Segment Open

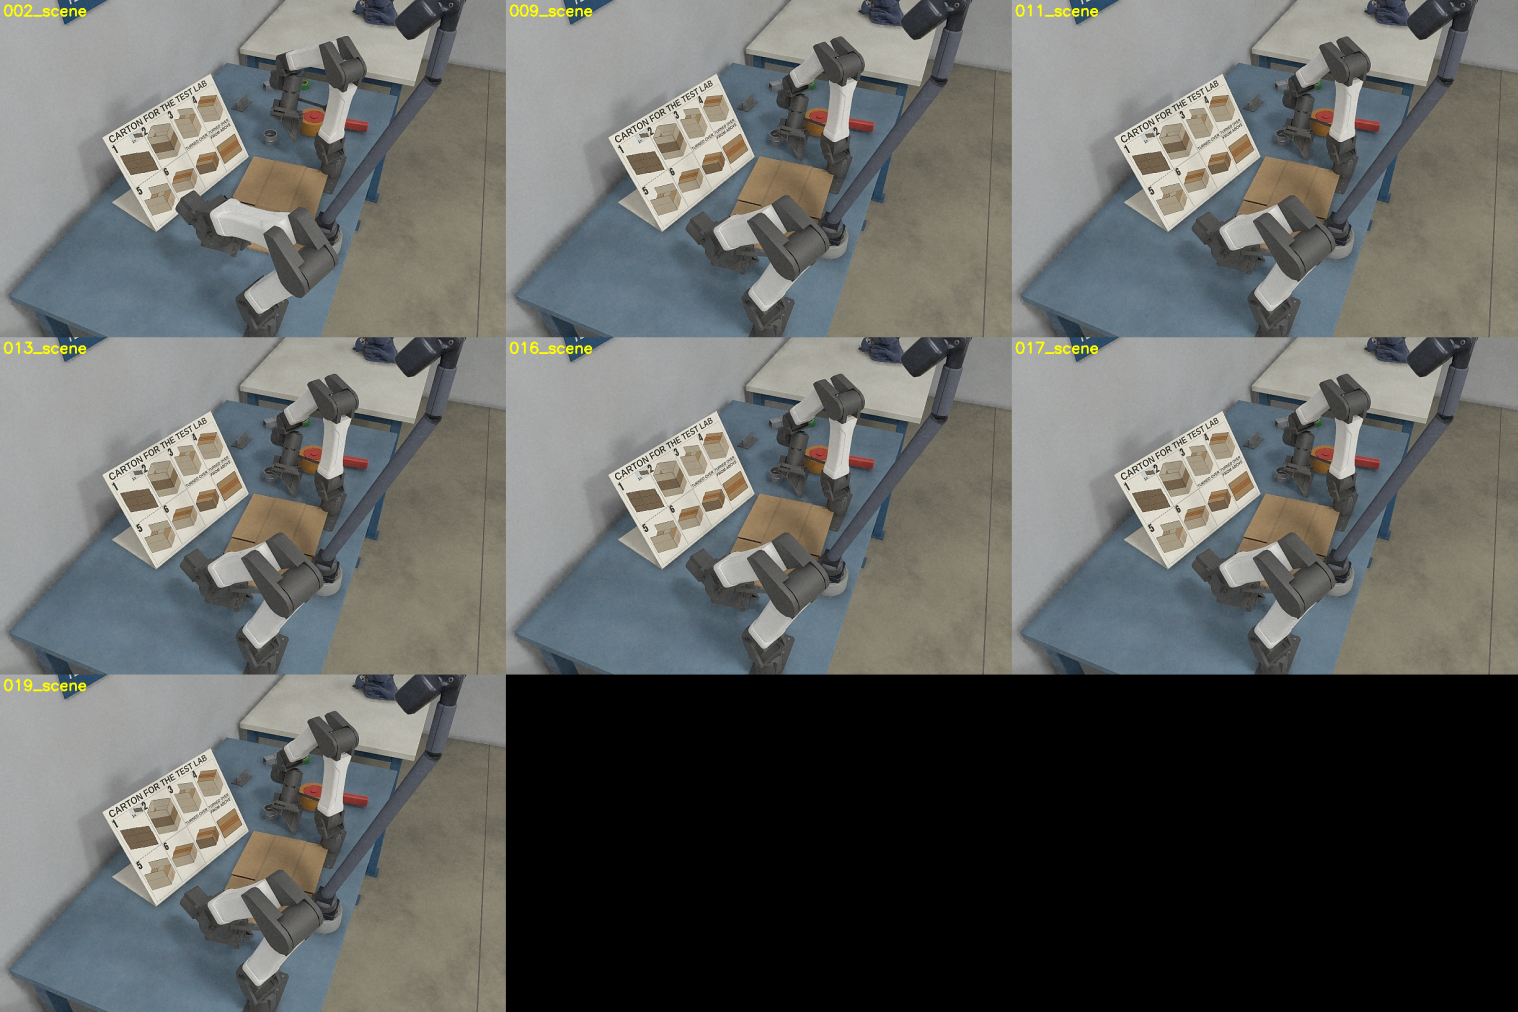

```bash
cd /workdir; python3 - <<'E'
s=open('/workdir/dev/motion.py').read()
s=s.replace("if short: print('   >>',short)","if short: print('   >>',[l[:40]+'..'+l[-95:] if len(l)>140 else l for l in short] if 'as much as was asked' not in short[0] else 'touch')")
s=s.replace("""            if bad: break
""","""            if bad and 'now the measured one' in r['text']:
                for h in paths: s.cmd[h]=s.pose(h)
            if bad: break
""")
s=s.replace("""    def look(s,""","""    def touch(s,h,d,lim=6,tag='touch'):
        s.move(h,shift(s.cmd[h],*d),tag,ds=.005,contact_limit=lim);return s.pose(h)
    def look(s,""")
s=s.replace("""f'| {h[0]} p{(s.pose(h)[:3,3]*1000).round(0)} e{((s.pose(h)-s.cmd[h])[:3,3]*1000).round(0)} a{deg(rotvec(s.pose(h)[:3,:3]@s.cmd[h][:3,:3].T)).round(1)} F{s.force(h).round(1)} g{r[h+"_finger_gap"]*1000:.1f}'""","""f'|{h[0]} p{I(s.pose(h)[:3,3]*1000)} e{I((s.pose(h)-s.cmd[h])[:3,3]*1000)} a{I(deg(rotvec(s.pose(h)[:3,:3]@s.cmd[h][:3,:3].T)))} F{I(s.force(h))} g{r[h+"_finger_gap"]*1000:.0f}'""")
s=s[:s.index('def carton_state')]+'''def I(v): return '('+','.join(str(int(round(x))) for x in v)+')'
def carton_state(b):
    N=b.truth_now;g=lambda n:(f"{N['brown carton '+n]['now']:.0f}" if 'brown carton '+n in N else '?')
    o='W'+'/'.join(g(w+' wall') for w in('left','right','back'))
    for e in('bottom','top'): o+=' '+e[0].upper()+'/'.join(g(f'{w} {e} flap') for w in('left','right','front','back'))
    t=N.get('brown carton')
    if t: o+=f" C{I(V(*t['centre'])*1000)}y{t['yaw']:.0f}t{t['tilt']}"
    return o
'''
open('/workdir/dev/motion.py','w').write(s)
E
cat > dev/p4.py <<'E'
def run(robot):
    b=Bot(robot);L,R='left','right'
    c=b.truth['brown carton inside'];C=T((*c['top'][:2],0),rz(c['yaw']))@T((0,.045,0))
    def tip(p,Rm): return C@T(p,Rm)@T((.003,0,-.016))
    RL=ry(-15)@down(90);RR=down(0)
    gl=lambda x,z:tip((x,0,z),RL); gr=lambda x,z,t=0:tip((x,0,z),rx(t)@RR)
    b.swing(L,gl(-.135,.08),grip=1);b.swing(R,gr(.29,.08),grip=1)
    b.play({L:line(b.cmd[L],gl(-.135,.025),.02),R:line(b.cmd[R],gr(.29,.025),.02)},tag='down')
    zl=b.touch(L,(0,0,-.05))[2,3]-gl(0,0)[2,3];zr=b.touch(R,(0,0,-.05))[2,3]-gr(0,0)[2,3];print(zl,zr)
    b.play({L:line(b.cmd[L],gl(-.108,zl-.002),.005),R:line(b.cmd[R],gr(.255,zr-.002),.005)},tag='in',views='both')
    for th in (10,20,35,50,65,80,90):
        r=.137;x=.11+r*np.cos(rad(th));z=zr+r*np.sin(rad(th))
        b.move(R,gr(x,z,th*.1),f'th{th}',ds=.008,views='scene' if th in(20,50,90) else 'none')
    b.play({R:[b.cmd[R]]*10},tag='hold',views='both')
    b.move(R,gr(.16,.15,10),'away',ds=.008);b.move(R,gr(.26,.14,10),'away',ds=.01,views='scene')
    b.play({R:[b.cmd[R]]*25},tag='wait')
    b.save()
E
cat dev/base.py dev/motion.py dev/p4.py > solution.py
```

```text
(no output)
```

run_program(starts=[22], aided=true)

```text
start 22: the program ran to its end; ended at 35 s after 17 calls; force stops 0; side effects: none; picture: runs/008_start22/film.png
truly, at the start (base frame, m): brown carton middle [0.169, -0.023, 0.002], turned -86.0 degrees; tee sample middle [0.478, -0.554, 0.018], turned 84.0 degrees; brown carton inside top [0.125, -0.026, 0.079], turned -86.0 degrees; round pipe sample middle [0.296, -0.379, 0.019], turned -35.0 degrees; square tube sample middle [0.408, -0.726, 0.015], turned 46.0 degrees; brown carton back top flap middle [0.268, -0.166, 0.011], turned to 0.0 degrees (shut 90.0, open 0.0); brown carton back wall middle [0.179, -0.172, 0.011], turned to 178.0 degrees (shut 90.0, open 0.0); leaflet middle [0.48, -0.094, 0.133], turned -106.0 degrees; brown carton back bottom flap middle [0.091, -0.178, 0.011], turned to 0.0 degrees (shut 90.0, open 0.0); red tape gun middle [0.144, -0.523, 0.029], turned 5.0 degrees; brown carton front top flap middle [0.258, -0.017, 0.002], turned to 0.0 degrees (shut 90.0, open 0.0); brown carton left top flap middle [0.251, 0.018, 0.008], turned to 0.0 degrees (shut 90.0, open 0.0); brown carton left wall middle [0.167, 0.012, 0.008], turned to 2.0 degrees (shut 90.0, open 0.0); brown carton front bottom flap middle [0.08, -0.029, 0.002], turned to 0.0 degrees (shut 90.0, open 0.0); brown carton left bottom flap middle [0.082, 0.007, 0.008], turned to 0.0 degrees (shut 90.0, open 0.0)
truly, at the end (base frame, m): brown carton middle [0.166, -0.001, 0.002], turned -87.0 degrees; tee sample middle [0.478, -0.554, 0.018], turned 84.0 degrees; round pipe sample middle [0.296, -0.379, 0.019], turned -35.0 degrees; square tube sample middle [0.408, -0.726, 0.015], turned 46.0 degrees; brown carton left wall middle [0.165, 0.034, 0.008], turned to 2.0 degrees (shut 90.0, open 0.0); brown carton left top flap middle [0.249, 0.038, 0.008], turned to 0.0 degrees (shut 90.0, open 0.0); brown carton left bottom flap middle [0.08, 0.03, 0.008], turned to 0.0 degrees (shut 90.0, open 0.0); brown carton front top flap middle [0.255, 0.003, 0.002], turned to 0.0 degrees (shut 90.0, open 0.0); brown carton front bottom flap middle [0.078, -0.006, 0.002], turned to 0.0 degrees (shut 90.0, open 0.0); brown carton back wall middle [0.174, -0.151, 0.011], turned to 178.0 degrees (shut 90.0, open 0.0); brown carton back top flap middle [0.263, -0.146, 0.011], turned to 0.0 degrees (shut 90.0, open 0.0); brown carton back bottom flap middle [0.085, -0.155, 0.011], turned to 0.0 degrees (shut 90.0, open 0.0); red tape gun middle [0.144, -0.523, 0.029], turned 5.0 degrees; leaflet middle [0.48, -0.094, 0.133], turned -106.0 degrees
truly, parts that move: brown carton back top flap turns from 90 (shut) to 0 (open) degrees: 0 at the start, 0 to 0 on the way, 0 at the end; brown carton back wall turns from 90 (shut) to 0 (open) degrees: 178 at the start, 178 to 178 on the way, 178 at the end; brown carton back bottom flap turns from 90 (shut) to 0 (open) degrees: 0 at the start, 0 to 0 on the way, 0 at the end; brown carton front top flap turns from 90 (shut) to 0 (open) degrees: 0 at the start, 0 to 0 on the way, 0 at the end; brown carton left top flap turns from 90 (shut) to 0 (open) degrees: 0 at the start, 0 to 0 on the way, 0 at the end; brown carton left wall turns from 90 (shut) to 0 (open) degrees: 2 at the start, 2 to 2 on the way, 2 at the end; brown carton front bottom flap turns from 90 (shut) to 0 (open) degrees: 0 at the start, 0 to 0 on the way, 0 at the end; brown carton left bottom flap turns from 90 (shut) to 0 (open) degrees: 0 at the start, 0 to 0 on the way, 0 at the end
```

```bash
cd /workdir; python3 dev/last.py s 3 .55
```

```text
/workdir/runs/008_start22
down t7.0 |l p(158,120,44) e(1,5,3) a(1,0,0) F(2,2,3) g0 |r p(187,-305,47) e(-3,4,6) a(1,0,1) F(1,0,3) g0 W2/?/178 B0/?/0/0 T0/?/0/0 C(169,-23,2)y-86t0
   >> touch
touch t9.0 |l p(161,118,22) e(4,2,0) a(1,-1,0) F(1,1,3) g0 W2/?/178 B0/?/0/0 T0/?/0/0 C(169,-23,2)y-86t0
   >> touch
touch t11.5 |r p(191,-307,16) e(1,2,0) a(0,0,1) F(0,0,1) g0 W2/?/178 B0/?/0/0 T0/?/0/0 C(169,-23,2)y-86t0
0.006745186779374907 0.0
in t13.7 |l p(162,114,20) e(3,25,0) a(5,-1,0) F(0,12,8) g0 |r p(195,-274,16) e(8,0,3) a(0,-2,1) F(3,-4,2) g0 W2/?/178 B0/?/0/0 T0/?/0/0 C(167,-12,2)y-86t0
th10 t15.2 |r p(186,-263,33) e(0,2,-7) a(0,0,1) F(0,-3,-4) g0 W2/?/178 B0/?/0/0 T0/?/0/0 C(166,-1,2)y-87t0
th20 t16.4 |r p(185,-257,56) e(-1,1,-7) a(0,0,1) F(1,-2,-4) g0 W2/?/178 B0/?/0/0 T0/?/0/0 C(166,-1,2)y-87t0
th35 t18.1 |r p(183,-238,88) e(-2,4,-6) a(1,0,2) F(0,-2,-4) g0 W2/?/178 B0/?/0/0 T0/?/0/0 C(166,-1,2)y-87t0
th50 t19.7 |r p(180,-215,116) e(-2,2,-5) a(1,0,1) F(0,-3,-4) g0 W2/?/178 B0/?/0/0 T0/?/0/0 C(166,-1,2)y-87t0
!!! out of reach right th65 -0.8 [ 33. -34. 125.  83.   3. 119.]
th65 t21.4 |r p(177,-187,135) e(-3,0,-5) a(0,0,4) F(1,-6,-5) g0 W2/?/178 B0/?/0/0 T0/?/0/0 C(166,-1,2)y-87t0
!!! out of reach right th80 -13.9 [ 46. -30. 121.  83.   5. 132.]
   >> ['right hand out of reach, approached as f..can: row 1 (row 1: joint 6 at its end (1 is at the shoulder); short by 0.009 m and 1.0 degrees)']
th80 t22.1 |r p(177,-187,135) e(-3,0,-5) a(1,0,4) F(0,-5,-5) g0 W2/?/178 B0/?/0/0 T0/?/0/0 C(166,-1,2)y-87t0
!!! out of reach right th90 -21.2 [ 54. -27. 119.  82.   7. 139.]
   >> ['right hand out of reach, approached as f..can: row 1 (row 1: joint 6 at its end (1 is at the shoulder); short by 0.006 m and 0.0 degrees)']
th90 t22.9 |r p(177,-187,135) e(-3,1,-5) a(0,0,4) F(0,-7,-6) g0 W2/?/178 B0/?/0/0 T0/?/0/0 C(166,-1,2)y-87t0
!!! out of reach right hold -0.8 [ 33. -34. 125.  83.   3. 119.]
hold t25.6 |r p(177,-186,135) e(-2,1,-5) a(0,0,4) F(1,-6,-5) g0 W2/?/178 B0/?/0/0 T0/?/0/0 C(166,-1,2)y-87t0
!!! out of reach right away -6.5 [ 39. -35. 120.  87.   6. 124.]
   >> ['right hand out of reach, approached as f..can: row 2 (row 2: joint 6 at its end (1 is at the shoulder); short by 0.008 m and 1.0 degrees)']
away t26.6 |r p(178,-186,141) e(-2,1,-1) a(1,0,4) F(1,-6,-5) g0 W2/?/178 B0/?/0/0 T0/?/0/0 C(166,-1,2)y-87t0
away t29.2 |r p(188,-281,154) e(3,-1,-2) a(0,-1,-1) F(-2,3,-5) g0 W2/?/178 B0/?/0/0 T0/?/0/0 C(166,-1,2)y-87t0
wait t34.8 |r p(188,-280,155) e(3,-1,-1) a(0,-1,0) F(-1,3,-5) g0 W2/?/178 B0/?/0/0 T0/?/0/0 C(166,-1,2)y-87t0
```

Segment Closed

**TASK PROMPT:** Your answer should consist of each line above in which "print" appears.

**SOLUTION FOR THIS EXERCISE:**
s=s.replace("if short: print('   >>',short)","if short: print('   >>',[l[:40]+'..'+l[-95:] if len(l)>140 else l for l in short] if 'as much as was asked' not in short[0] else 'touch')")
    zl=b.touch(L,(0,0,-.05))[2,3]-gl(0,0)[2,3];zr=b.touch(R,(0,0,-.05))[2,3]-gr(0,0)[2,3];print(zl,zr)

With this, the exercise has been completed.